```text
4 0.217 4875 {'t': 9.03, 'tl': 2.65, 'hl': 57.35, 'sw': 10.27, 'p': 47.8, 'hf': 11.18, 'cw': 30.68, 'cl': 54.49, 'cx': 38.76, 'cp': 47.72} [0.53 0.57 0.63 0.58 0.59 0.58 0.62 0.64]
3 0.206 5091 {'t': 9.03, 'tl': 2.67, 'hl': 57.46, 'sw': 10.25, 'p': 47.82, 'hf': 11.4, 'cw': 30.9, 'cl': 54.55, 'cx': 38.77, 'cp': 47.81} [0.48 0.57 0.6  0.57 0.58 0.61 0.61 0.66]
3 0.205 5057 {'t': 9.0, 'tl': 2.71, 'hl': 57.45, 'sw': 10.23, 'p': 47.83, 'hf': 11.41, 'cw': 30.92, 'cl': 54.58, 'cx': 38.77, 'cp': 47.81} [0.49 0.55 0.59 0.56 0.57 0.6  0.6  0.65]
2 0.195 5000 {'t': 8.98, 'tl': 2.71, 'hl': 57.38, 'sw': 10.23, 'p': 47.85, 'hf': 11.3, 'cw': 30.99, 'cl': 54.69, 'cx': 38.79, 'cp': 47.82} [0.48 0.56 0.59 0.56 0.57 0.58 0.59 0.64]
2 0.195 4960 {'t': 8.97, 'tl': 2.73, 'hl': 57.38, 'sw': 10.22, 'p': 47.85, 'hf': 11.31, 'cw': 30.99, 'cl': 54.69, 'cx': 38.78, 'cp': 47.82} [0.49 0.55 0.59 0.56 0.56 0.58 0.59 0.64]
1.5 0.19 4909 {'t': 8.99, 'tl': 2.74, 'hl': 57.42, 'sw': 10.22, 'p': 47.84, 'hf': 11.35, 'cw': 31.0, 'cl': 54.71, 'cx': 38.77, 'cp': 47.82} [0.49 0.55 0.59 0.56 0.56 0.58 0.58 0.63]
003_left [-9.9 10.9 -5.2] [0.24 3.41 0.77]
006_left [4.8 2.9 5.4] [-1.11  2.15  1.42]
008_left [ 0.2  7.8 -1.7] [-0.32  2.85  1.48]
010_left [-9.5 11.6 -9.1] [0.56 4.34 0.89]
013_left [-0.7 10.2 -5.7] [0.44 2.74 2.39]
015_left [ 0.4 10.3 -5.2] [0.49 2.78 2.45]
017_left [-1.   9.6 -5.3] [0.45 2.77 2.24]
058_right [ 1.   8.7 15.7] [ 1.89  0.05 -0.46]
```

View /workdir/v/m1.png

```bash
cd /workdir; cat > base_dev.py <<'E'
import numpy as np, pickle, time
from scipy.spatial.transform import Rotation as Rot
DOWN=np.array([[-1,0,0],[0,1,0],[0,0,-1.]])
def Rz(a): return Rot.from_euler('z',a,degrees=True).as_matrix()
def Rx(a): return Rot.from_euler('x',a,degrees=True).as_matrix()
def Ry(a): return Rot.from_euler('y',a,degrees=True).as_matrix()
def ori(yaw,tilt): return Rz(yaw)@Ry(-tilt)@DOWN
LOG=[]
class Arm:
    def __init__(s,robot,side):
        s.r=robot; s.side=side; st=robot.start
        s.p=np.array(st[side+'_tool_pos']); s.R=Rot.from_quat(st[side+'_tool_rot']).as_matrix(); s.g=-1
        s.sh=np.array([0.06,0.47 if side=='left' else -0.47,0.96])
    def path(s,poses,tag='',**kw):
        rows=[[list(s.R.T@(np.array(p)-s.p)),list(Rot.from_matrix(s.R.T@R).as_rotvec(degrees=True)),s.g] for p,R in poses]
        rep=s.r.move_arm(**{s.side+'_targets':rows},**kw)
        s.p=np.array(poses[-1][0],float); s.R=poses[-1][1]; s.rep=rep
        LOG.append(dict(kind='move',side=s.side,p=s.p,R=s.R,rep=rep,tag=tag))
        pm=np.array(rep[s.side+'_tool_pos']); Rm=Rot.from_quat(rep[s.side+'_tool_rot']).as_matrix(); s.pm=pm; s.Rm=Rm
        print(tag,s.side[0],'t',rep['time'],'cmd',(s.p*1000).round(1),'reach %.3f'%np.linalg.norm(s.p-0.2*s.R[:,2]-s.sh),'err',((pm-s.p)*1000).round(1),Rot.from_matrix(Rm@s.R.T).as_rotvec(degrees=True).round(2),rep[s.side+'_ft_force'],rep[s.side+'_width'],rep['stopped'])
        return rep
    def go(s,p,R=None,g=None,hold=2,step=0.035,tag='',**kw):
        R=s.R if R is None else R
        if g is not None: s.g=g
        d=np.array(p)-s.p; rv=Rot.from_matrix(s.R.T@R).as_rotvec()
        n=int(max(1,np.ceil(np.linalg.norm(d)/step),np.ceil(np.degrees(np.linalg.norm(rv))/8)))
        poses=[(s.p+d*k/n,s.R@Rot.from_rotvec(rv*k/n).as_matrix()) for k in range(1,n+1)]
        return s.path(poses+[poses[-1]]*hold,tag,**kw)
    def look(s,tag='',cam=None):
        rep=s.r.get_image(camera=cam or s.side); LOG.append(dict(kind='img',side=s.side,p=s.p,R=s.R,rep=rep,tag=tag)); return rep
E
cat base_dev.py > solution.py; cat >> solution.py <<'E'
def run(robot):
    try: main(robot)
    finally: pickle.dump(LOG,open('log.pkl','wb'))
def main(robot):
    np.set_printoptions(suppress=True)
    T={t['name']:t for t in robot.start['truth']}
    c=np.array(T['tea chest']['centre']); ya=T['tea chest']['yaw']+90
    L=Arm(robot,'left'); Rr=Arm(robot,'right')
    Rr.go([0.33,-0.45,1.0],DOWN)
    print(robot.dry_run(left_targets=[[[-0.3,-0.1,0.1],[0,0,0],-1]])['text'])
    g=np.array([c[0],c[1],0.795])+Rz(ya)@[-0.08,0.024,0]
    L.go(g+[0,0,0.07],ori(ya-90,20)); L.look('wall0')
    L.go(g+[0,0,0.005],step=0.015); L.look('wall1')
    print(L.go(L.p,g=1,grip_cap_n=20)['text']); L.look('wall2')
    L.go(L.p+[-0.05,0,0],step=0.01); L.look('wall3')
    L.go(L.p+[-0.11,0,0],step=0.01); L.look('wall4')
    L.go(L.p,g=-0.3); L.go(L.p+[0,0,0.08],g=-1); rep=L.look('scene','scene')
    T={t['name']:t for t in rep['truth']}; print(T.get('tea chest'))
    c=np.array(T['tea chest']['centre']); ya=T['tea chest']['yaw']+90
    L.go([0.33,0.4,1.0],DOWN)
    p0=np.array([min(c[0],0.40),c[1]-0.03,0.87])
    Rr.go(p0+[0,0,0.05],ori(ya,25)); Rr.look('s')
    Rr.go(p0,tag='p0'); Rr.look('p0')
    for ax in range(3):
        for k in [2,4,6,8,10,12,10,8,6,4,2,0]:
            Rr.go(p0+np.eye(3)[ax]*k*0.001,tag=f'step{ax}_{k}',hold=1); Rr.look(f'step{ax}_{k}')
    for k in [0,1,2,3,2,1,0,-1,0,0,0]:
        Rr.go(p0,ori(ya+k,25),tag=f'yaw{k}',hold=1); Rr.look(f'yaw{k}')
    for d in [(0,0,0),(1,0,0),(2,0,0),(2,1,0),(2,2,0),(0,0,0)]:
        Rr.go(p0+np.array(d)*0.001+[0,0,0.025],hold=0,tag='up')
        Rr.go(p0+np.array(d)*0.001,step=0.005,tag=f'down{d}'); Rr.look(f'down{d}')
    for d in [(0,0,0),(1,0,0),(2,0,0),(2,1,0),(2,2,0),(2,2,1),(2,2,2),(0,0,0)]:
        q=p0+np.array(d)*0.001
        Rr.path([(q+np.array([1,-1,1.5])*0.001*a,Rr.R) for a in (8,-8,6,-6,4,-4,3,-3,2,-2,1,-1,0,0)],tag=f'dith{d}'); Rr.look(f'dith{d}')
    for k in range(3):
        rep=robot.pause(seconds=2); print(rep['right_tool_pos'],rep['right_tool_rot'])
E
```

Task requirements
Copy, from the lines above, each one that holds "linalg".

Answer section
        print(tag,s.side[0],'t',rep['time'],'cmd',(s.p*1000).round(1),'reach %.3f'%np.linalg.norm(s.p-0.2*s.R[:,2]-s.sh),'err',((pm-s.p)*1000).round(1),Rot.from_matrix(Rm@s.R.T).as_rotvec(degrees=True).round(2),rep[s.side+'_ft_force'],rep[s.side+'_width'],rep['stopped'])
        n=int(max(1,np.ceil(np.linalg.norm(d)/step),np.ceil(np.degrees(np.linalg.norm(rv))/8)))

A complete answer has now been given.